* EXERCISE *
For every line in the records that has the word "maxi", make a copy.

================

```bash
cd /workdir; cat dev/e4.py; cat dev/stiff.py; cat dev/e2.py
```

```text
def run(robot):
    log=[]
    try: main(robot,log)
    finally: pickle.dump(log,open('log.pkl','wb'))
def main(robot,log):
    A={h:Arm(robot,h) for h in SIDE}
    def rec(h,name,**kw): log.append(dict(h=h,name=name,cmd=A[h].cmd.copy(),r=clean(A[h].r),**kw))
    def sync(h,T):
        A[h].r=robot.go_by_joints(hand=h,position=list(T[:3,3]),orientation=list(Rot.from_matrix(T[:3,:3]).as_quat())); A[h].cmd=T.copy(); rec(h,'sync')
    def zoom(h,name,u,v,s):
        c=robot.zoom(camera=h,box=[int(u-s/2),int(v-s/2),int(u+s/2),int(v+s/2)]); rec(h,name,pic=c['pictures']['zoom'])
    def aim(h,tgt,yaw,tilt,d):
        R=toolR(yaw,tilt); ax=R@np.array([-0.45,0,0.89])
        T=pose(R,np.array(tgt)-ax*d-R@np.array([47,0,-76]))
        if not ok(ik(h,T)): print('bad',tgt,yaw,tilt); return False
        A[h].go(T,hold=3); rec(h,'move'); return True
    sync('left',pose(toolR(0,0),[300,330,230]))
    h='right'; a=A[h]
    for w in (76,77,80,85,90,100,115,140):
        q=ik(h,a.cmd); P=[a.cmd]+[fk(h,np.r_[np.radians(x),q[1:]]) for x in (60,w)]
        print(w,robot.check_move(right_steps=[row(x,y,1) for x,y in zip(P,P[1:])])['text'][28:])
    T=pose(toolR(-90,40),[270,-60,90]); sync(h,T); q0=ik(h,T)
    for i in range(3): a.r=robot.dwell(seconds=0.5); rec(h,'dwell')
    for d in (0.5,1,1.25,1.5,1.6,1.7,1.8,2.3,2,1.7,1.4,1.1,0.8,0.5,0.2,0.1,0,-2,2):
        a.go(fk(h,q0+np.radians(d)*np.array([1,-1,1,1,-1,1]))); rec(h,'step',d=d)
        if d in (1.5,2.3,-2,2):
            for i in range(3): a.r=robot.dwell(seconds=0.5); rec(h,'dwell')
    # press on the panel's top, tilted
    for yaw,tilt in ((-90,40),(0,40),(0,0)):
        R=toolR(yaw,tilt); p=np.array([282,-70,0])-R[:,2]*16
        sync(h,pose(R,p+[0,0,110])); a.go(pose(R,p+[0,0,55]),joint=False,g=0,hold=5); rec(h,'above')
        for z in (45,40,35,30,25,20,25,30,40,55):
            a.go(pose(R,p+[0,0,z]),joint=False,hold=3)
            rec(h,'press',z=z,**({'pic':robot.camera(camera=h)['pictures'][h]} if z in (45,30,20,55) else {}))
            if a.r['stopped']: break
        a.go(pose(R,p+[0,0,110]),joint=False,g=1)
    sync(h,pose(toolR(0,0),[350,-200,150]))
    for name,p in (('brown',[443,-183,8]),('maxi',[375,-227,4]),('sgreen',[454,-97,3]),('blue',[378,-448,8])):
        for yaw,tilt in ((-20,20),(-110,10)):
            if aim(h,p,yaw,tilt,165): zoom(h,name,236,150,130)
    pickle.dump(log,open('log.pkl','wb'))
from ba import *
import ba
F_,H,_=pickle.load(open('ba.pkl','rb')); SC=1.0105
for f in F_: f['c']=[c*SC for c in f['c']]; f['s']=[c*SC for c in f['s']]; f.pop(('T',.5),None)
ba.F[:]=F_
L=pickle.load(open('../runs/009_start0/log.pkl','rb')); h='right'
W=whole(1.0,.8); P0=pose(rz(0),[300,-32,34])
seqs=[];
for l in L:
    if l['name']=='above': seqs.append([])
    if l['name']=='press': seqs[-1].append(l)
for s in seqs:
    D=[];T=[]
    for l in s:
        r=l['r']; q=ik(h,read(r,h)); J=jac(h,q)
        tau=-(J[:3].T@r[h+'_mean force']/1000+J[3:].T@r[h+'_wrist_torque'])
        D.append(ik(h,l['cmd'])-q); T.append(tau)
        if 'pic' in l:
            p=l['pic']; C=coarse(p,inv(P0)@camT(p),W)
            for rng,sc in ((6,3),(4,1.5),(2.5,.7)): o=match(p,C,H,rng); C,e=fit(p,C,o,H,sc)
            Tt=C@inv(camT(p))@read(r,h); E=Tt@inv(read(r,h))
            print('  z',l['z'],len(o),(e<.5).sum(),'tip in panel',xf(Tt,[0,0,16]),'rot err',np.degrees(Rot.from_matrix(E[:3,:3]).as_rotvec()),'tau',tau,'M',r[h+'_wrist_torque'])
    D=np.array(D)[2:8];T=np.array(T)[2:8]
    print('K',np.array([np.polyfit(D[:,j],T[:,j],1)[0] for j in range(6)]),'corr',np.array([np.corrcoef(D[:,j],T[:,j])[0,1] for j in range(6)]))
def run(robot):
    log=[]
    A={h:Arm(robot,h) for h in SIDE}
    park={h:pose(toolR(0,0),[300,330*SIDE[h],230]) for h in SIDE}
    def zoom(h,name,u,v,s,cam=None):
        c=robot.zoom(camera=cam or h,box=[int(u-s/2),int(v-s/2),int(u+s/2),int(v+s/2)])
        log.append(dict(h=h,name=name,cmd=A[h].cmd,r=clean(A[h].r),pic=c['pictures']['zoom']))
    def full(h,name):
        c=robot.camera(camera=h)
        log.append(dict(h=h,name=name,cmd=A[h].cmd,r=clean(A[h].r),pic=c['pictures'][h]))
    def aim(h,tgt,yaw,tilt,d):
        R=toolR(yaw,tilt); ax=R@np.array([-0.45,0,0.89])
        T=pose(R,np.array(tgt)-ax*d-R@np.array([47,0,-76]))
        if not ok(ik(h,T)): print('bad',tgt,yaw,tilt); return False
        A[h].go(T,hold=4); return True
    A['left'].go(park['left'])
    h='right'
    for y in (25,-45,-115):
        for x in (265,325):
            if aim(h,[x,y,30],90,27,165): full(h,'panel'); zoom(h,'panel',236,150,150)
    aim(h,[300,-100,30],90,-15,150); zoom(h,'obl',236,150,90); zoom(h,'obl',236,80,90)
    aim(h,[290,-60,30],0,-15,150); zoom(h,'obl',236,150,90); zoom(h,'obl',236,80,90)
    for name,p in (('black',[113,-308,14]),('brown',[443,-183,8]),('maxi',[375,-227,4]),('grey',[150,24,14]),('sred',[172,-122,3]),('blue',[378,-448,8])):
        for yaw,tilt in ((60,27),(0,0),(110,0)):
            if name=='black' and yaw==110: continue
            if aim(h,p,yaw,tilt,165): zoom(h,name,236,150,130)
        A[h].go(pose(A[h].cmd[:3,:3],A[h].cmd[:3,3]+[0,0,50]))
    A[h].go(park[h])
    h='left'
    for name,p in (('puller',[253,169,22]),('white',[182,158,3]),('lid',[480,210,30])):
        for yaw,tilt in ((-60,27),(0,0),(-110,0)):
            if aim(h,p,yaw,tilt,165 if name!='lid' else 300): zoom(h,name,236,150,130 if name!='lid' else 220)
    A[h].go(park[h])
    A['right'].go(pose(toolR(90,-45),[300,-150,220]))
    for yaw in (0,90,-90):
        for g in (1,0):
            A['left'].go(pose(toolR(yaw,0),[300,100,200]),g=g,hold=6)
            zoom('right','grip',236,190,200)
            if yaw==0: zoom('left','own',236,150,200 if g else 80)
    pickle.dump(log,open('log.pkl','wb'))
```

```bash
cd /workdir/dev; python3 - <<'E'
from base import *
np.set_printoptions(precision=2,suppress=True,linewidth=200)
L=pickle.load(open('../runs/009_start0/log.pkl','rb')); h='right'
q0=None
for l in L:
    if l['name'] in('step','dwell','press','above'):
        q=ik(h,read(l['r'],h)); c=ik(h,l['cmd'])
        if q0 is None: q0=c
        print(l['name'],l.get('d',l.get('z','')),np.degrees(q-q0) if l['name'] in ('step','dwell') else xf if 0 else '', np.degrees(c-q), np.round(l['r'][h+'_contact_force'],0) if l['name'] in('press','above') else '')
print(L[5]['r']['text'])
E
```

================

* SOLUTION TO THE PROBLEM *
    for name,p in (('brown',[443,-183,8]),('maxi',[375,-227,4]),('sgreen',[454,-97,3]),('blue',[378,-448,8])):
    for name,p in (('black',[113,-308,14]),('brown',[443,-183,8]),('maxi',[375,-227,4]),('grey',[150,24,14]),('sred',[172,-122,3]),('blue',[378,-448,8])):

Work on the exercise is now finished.